Les premiers rachats de B. Arnault ont eu lieu dans les années 1980. Son premier coup de maître fut de s’emparer de Boussac, une entreprise textile française en grande difficulté, avec un apport personnel de seulement quarante millions de francs. Pour réaliser une telle opération, il fallait de solides appuis. D’abord, le soutien d’un banquier, en l’occurrence Antoine Bernheim, à la tête de la banque Lazard, qui a accepté d’avancer l’argent. Ensuite, le soutien de l’État qui espérait sauver des emplois. Ce dispositif de rachat est un petit miracle capitaliste qui permet, grâce à un effet de levier, de s’enrichir à partir de presque rien. Le procédé consiste à emprunter de l’argent, racheter l’entreprise, la restructurer (en supprimant des emplois ou en délocalisant) et rembourser le prêt grâce aux bénéfices dégagés les années suivantes.
Cette belle opération réalisée, Bernard Arnault a continué sur la lancée en concentrant ses investissements dans un secteur très porteur : le luxe.
Le luxe ne connaît pas la crise
Si le secteur du luxe se porte si bien, c’est en raison de plusieurs phénomènes qui méritent l’attention et en disent long sur une facette de l’économie contemporaine.

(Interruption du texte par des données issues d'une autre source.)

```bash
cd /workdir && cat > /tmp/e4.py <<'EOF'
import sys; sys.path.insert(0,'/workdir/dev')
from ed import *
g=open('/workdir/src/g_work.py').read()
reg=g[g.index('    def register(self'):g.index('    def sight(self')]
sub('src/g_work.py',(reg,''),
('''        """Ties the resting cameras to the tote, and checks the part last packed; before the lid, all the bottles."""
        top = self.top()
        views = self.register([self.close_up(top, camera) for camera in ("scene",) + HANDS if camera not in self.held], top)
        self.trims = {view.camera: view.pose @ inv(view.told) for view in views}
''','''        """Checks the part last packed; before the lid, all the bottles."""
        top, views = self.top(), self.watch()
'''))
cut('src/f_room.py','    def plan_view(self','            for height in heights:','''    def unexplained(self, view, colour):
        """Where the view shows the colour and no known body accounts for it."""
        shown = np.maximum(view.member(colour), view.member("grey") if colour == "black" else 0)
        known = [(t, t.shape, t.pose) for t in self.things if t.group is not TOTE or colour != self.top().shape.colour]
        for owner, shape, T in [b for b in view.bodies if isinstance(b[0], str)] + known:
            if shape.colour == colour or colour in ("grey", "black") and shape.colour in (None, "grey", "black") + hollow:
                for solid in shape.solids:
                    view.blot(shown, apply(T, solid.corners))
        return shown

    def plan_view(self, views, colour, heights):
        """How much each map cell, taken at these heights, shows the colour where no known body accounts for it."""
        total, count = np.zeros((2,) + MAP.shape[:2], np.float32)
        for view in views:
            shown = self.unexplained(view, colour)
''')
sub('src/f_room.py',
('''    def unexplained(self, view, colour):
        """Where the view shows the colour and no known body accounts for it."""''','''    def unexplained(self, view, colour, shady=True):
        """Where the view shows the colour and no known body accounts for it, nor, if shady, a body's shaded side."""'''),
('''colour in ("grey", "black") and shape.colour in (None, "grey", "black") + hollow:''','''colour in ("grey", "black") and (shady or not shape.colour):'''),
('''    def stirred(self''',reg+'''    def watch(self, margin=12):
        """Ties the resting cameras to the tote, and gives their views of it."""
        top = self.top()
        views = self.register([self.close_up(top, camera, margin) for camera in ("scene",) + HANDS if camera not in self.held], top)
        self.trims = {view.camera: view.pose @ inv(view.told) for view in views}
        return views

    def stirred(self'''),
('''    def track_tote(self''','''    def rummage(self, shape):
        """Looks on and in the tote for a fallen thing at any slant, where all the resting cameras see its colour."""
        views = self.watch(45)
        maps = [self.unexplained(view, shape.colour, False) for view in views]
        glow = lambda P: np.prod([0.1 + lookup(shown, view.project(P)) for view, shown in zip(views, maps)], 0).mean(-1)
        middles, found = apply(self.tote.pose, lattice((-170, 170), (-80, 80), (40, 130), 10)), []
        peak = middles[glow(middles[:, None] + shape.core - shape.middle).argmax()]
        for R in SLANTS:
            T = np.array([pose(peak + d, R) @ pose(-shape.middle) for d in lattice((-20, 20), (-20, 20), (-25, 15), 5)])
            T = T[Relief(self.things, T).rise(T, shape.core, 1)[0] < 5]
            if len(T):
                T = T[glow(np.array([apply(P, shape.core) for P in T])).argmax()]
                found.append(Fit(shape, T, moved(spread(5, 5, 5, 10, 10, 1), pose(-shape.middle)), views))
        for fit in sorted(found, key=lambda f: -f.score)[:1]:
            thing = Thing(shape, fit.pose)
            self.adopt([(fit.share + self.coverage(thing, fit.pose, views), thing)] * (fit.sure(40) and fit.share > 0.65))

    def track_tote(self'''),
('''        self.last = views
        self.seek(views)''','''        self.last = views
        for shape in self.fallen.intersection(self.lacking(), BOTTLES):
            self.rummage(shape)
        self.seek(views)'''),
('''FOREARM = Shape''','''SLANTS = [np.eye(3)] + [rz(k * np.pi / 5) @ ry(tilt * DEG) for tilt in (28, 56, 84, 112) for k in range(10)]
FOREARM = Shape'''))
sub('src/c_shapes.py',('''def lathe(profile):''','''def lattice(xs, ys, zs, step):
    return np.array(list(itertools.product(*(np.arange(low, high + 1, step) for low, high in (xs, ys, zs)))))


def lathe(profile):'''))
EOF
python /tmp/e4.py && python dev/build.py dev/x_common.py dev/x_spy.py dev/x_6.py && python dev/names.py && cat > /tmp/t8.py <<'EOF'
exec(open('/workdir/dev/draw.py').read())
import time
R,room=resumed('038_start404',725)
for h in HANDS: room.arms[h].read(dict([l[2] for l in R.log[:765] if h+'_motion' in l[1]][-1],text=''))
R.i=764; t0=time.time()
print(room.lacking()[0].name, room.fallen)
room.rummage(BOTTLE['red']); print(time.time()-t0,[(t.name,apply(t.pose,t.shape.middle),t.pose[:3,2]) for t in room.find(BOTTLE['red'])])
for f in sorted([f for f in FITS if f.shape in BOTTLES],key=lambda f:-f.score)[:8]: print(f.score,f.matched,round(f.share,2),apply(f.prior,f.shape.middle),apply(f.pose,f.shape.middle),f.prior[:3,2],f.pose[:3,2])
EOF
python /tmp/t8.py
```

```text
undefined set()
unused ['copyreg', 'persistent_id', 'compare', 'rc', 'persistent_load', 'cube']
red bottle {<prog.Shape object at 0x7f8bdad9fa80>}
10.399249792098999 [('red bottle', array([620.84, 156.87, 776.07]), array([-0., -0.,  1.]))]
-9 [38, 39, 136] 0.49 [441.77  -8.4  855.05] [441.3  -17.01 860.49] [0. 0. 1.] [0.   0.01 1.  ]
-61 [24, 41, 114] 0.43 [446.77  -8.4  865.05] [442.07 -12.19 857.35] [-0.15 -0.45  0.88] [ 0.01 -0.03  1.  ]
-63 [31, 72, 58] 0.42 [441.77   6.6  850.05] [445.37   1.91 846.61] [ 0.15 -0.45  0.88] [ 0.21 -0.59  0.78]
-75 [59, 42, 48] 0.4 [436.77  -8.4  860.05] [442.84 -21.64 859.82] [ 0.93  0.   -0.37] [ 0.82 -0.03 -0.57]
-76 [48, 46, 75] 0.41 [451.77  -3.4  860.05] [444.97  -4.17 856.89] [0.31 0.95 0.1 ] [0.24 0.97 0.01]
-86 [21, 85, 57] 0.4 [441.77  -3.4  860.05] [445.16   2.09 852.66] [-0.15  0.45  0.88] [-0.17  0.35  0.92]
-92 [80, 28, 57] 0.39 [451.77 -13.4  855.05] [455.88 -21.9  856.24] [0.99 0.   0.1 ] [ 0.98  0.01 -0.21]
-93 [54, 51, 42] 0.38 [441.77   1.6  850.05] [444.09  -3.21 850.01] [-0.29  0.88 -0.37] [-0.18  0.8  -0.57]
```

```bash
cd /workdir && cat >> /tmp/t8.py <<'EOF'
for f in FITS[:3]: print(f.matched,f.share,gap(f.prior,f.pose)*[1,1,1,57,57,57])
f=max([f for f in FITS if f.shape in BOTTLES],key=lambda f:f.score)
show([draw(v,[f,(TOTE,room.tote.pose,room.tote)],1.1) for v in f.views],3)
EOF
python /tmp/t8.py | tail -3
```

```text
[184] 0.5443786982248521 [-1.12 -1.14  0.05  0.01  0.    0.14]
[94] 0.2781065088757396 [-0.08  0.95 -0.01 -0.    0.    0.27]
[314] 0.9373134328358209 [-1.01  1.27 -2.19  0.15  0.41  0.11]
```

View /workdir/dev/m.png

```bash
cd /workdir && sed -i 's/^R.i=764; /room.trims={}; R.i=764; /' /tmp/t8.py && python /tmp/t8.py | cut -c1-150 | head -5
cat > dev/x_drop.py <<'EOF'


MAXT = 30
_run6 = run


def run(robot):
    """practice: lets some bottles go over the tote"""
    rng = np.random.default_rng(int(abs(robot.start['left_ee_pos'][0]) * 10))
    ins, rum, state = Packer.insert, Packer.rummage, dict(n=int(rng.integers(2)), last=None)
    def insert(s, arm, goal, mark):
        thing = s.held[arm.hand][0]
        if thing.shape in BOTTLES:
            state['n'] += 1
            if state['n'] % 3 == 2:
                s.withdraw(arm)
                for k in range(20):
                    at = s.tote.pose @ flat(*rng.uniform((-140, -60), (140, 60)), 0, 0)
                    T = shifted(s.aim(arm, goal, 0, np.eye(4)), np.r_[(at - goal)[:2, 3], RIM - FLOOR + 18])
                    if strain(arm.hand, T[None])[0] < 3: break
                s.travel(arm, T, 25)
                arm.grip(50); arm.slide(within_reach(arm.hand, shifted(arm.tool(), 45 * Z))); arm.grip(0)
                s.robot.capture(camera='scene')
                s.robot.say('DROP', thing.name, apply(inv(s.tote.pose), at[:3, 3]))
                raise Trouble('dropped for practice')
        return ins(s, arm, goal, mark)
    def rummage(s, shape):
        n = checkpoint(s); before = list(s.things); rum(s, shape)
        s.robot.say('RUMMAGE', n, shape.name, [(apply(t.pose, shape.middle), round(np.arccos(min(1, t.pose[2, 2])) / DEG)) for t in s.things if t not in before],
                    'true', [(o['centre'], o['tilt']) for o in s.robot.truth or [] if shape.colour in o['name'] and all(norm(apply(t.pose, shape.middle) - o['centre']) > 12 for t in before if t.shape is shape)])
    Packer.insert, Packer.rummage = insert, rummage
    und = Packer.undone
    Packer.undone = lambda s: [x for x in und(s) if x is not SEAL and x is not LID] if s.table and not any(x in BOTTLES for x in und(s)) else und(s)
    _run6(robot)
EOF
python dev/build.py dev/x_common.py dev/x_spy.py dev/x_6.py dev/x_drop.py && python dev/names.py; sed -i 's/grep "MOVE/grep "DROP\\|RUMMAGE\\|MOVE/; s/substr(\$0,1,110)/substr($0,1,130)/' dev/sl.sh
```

D’une part, la forte demande de biens de luxe a été stimulée par l’expansion fulgurante des classes aisées en Inde, en Chine et autres anciens pays dits du tiers monde. Les classes moyennes dans ces pays se comptent en centaines de millions et l’on dénombre parmi elles plusieurs dizaines de millions de « CSP+ », des classes très aisées, friandes de produits de luxe, qui sont la pointe avancée d’une pyramide de nouveaux riches[2]. De ceux qui ont les moyens de faire leurs emplettes, le temps d’un week-end, à Paris, Tokyo, Shanghai ou New Delhi en achetant un sac Louis Vuitton à 2 000 euros ou en dégustant à table de bons crus à 200 euros la bouteille.
On pourrait soutenir ce paradoxe : Bernard Arnault est devenu multimilliardaire en captant à son profit une partie des revenus de ces nouveaux riches dont le nombre a explosé à l’échelle de la planète. Début 2022, on décomptait plus de 60 millions de personnes millionnaires dans le monde, dont cinq millions de plus que l’année précédente. Ce nombre a augmenté de plus de 60 % depuis 2017. Et il va continuer à augmenter dans les années à venir[3].
Mais d’où vient ce goût immodéré de ces nouveaux consommateurs pour le luxe et le « bling bling » ? La question mérite une réflexion à part. En tout cas, elle est un des ingrédients du succès de Bernard Arnault. Sa fortune tient finalement moins à l’exploitation de ses salariés qu’à l’appétence d’une clientèle de plus en plus nombreuse pour des produits haut de gamme.
Les prix des produits de luxe ne répondent pas aux lois classiques de l’offre et de la demande. Selon « l’effet Veblen » – du nom de l’économiste américain Thorstein Veblen (1857-1929) –, quand un client entre dans magasin de luxe pour s’acheter une montre ou un bijou, il ne recherche pas le « meilleur rapport qualité prix » en comparant avec d’autres produits : il achète une marque. Et en matière de consommation ostentatoire, le prix élevé fait partie de la valeur symbolique du produit. Mieux : le prix élevé ne fait pas fuir les consommateurs, il l’attire !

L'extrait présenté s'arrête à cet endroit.